Plaintiff’s intestate was killed in an automobile accident on December 22,1956, when she *234 was a passenger in an automobile owned and operated by her husband, the defendant. They were on their way to Florida with their children for a vacation and had stopped at a motel the day before in Fayetteville, North Carolina. On the morning of December 22, 1956, they started again on their way to Florida. The defendant made a left turn going south into a northbound lane when his car was hit by a bus proceeding in a northerly direction in the northbound lane.

The jury brought in a special finding and verdict as follows: “In this ease the jury finds the issues for the plaintiff, finds that the fair and just compensation for the pecuniary injury resulting from the death of Eloise Marks is Thirty-Seven Thousand (37,000.00) Dollars, finds that this amount be reduced by Nine Thousand, Two Hundred Fifty (9,250) dollars (the pro rata share of Martin R. Marks under the Statute of Distribution of the State of North Carolina) and therefore finds for the plaintiff to recover of the defendant Twenty-Seven Thousand, Seven Hundred Fifty (27,750.00) Dollars damages.”

The defendant claims that the verdict was excessive, that actionable negligence upon the part of the defendant was not proven, and that the court erred in presenting the North Carolina law of distribution and damages to the jury.

As to actionable negligence, there was evidence which, if believed, would show that the defendant in turning left, going south, into a northbound lane failed to keep a proper lookout. This was shown through testimony as well as evidence from which the jurors might draw reasonable inferences as to the conduct of the defendant. “ ‘Whether there be any evidence, is a question for the judge. Whether sufficient evidence, is for the jury.’ ” Loomis v. Nor *235 man Printers Supply Co., 81 Conn. 343, 347; Martino v. Palladino, 143 Conn. 547, 548.

As to the rule of damages, the parties and counsel agreed that the North Carolina law in this regard, which is different from the Connecticut rule, should control. Our measure of damages is based upon the survival theory, while that of North Carolina is under a Lord Campbell’s Act and is a new cause of action created by statute. The statutes of North Carolina provide that where death results from the wrongful act of another the executor, administrator or collector of the decedent may recover in an action brought by him “such damages as are a fair and just compensation for the pecuniary injury resulting from such death.” N.C. Gen.

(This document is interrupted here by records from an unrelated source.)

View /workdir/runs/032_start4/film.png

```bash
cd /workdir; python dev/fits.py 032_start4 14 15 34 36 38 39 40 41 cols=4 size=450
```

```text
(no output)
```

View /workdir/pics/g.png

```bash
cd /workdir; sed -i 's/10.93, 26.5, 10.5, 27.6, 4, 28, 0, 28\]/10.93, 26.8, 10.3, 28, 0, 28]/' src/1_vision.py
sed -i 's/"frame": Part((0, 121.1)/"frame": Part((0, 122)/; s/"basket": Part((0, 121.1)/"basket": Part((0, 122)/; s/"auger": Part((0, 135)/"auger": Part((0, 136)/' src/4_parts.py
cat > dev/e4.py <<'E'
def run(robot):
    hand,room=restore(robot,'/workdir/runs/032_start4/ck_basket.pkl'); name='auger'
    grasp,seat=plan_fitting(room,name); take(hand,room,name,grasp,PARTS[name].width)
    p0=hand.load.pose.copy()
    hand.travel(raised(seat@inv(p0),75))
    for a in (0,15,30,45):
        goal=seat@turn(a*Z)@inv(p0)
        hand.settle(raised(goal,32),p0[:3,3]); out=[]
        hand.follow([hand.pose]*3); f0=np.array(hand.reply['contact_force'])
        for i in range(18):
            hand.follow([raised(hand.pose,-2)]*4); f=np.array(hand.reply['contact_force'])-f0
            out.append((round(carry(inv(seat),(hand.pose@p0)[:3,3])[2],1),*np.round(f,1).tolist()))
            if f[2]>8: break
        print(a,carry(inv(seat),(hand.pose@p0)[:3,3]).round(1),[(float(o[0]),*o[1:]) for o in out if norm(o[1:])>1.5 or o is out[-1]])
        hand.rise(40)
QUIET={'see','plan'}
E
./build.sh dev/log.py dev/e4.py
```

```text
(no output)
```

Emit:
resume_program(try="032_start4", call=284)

Stat. §§ 28-173, 28-174 (1950). The cause of action for personal injuries ceases with the death of the injured party, and the action is not a survival of the former but an entirely new action. It creates a new cause of action, however, only in the sense that at common law the right did not survive to the personal representative. This new cause of action conferred by the wrongful death statute limits damages to fair and just compensation for the pecuniary injury resulting from death.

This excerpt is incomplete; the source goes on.